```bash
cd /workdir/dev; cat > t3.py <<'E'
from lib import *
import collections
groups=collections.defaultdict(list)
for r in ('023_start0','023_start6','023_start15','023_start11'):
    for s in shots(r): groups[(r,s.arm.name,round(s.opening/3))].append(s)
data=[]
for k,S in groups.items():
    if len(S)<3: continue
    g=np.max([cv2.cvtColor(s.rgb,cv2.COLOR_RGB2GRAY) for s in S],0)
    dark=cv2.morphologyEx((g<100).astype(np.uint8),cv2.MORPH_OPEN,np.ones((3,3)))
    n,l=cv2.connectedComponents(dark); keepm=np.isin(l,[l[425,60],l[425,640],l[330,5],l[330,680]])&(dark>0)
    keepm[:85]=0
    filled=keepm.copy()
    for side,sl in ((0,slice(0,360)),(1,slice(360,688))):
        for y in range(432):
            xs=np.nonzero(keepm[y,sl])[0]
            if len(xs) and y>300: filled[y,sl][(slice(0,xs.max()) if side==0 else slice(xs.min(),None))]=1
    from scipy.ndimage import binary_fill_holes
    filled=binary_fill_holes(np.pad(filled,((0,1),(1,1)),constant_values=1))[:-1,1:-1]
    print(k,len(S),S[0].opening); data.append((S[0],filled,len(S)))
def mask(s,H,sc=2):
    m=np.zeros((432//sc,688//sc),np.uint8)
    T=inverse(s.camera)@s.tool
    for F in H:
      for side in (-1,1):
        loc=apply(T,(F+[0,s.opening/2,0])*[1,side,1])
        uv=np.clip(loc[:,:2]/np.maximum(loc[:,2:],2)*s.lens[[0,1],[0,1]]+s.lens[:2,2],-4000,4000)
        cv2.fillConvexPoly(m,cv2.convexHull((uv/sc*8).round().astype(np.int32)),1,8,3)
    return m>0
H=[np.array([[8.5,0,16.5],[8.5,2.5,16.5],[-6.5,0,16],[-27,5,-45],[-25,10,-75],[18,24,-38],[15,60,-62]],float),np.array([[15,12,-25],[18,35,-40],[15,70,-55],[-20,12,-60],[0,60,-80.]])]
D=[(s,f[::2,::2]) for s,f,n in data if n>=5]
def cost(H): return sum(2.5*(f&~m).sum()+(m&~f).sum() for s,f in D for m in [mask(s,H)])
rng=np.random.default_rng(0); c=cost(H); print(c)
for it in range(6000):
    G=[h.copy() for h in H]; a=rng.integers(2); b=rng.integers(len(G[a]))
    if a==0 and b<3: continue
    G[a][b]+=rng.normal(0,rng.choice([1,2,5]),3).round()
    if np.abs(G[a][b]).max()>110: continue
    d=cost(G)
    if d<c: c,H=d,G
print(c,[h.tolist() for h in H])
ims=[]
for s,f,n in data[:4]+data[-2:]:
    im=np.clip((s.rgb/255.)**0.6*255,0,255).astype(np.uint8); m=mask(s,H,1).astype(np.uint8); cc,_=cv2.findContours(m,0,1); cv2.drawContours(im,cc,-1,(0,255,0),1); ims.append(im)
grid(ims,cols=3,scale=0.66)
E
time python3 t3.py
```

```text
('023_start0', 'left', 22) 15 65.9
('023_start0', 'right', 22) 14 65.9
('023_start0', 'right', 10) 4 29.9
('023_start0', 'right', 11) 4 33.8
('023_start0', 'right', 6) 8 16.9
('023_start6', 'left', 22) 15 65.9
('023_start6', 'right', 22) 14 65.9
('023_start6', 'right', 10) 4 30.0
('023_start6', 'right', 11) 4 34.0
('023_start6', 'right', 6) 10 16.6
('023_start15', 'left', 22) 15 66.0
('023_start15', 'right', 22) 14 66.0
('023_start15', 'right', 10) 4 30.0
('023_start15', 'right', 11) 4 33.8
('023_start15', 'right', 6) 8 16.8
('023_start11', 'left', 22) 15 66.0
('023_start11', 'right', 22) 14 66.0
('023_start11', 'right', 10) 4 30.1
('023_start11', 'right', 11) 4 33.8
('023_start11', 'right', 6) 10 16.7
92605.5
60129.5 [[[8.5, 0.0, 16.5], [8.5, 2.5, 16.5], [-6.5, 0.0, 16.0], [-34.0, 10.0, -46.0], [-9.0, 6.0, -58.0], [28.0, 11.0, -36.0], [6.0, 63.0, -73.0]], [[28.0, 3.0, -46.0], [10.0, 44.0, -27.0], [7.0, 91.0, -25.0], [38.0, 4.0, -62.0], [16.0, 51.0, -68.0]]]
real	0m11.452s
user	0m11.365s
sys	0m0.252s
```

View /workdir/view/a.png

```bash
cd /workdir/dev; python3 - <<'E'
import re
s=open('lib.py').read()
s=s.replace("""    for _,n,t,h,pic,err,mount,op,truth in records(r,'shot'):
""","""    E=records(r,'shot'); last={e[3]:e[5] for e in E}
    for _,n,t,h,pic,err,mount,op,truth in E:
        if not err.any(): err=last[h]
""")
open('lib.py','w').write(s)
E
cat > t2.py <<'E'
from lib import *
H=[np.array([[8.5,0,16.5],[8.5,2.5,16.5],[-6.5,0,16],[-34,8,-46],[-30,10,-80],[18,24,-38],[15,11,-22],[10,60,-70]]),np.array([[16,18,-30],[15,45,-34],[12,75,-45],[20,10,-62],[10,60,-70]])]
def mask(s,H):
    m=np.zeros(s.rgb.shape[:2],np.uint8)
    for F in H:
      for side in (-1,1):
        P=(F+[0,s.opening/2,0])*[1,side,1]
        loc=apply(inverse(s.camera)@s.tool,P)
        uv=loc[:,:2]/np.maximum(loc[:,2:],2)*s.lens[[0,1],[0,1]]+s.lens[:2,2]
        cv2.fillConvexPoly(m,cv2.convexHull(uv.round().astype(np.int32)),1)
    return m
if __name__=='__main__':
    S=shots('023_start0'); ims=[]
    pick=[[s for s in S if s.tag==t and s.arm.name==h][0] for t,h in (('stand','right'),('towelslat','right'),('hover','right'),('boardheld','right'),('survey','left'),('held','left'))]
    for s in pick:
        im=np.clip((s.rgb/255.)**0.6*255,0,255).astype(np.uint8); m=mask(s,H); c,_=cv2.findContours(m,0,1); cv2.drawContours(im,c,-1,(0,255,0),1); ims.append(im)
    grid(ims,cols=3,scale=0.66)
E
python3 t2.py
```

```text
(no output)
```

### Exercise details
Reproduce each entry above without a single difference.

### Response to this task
```bash
cd /workdir/dev; cat > t3.py <<'E'
from lib import *
import collections
groups=collections.defaultdict(list)
for r in ('023_start0','023_start6','023_start15','023_start11'):
    for s in shots(r): groups[(r,s.arm.name,round(s.opening/3))].append(s)
data=[]
for k,S in groups.items():
    if len(S)<3: continue
    g=np.max([cv2.cvtColor(s.rgb,cv2.COLOR_RGB2GRAY) for s in S],0)
    dark=cv2.morphologyEx((g<100).astype(np.uint8),cv2.MORPH_OPEN,np.ones((3,3)))
    n,l=cv2.connectedComponents(dark); keepm=np.isin(l,[l[425,60],l[425,640],l[330,5],l[330,680]])&(dark>0)
    keepm[:85]=0
    filled=keepm.copy()
    for side,sl in ((0,slice(0,360)),(1,slice(360,688))):
        for y in range(432):
            xs=np.nonzero(keepm[y,sl])[0]
            if len(xs) and y>300: filled[y,sl][(slice(0,xs.max()) if side==0 else slice(xs.min(),None))]=1
    from scipy.ndimage import binary_fill_holes
    filled=binary_fill_holes(np.pad(filled,((0,1),(1,1)),constant_values=1))[:-1,1:-1]
    print(k,len(S),S[0].opening); data.append((S[0],filled,len(S)))
def mask(s,H,sc=2):
    m=np.zeros((432//sc,688//sc),np.uint8)
    T=inverse(s.camera)@s.tool
    for F in H:
      for side in (-1,1):
        loc=apply(T,(F+[0,s.opening/2,0])*[1,side,1])
        uv=np.clip(loc[:,:2]/np.maximum(loc[:,2:],2)*s.lens[[0,1],[0,1]]+s.lens[:2,2],-4000,4000)
        cv2.fillConvexPoly(m,cv2.convexHull((uv/sc*8).round().astype(np.int32)),1,8,3)
    return m>0
H=[np.array([[8.5,0,16.5],[8.5,2.5,16.5],[-6.5,0,16],[-27,5,-45],[-25,10,-75],[18,24,-38],[15,60,-62]],float),np.array([[15,12,-25],[18,35,-40],[15,70,-55],[-20,12,-60],[0,60,-80.]])]
D=[(s,f[::2,::2]) for s,f,n in data if n>=5]
def cost(H): return sum(2.5*(f&~m).sum()+(m&~f).sum() for s,f in D for m in [mask(s,H)])
rng=np.random.default_rng(0); c=cost(H); print(c)
for it in range(6000):
    G=[h.copy() for h in H]; a=rng.integers(2); b=rng.integers(len(G[a]))
    if a==0 and b<3: continue
    G[a][b]+=rng.normal(0,rng.choice([1,2,5]),3).round()
    if np.abs(G[a][b]).max()>110: continue
    d=cost(G)
    if d<c: c,H=d,G
print(c,[h.tolist() for h in H])
ims=[]
for s,f,n in data[:4]+data[-2:]:
    im=np.clip((s.rgb/255.)**0.6*255,0,255).astype(np.uint8); m=mask(s,H,1).astype(np.uint8); cc,_=cv2.findContours(m,0,1); cv2.drawContours(im,cc,-1,(0,255,0),1); ims.append(im)
grid(ims,cols=3,scale=0.66)
E
time python3 t3.py
```

```text
('023_start0', 'left', 22) 15 65.9
('023_start0', 'right', 22) 14 65.9
('023_start0', 'right', 10) 4 29.9
('023_start0', 'right', 11) 4 33.8
('023_start0', 'right', 6) 8 16.9
('023_start6', 'left', 22) 15 65.9
('023_start6', 'right', 22) 14 65.9
('023_start6', 'right', 10) 4 30.0
('023_start6', 'right', 11) 4 34.0
('023_start6', 'right', 6) 10 16.6
('023_start15', 'left', 22) 15 66.0
('023_start15', 'right', 22) 14 66.0
('023_start15', 'right', 10) 4 30.0
('023_start15', 'right', 11) 4 33.8
('023_start15', 'right', 6) 8 16.8
('023_start11', 'left', 22) 15 66.0
('023_start11', 'right', 22) 14 66.0
('023_start11', 'right', 10) 4 30.1
('023_start11', 'right', 11) 4 33.8
('023_start11', 'right', 6) 10 16.7
92605.5
60129.5 [[[8.5, 0.0, 16.5], [8.5, 2.5, 16.5], [-6.5, 0.0, 16.0], [-34.0, 10.0, -46.0], [-9.0, 6.0, -58.0], [28.0, 11.0, -36.0], [6.0, 63.0, -73.0]], [[28.0, 3.0, -46.0], [10.0, 44.0, -27.0], [7.0, 91.0, -25.0], [38.0, 4.0, -62.0], [16.0, 51.0, -68.0]]]
real	0m11.452s
user	0m11.365s
sys	0m0.252s
```

View /workdir/view/a.png

```bash
cd /workdir/dev; python3 - <<'E'
import re
s=open('lib.py').read()
s=s.replace("""    for _,n,t,h,pic,err,mount,op,truth in records(r,'shot'):
""","""    E=records(r,'shot'); last={e[3]:e[5] for e in E}
    for _,n,t,h,pic,err,mount,op,truth in E:
        if not err.any(): err=last[h]
""")
open('lib.py','w').write(s)
E
cat > t2.py <<'E'
from lib import *
H=[np.array([[8.5,0,16.5],[8.5,2.5,16.5],[-6.5,0,16],[-34,8,-46],[-30,10,-80],[18,24,-38],[15,11,-22],[10,60,-70]]),np.array([[16,18,-30],[15,45,-34],[12,75,-45],[20,10,-62],[10,60,-70]])]
def mask(s,H):
    m=np.zeros(s.rgb.shape[:2],np.uint8)
    for F in H:
      for side in (-1,1):
        P=(F+[0,s.opening/2,0])*[1,side,1]
        loc=apply(inverse(s.camera)@s.tool,P)
        uv=loc[:,:2]/np.maximum(loc[:,2:],2)*s.lens[[0,1],[0,1]]+s.lens[:2,2]
        cv2.fillConvexPoly(m,cv2.convexHull(uv.round().astype(np.int32)),1)
    return m
if __name__=='__main__':
    S=shots('023_start0'); ims=[]
    pick=[[s for s in S if s.tag==t and s.arm.name==h][0] for t,h in (('stand','right'),('towelslat','right'),('hover','right'),('boardheld','right'),('survey','left'),('held','left'))]
    for s in pick:
        im=np.clip((s.rgb/255.)**0.6*255,0,255).astype(np.uint8); m=mask(s,H); c,_=cv2.findContours(m,0,1); cv2.drawContours(im,c,-1,(0,255,0),1); ims.append(im)
    grid(ims,cols=3,scale=0.66)
E
python3 t2.py
```

```text
(no output)
```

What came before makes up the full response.